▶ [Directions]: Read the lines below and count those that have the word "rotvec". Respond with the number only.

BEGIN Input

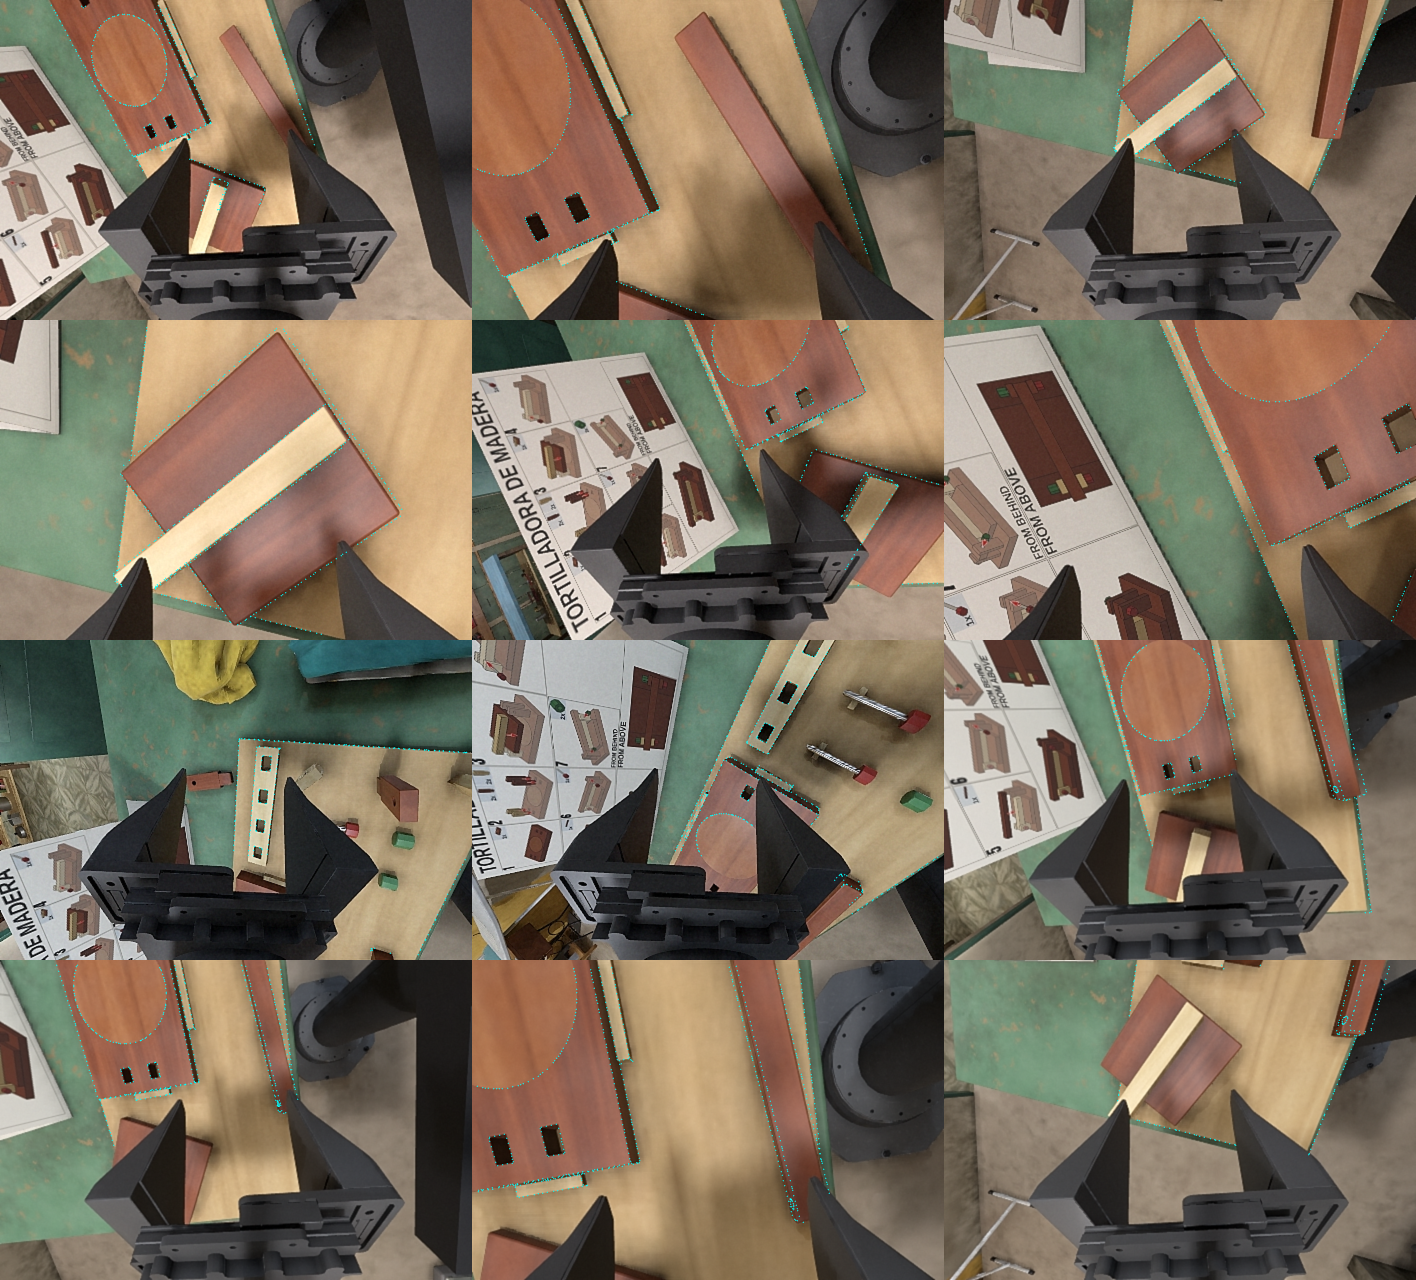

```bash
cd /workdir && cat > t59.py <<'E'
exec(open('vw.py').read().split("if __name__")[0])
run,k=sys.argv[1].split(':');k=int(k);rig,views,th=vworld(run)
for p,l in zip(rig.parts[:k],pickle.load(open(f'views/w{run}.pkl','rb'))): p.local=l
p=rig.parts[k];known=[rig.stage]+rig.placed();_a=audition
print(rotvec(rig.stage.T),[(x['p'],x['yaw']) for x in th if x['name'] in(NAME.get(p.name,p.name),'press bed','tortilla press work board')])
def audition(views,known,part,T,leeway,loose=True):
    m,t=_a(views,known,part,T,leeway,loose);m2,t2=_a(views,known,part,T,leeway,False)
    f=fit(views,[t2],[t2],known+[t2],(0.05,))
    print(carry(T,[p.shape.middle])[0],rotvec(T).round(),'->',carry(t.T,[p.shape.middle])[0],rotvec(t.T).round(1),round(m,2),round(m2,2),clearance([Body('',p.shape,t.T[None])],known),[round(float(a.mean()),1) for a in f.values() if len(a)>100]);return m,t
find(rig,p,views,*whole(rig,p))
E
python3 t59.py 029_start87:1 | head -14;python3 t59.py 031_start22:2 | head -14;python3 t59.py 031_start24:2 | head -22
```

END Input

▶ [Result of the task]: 2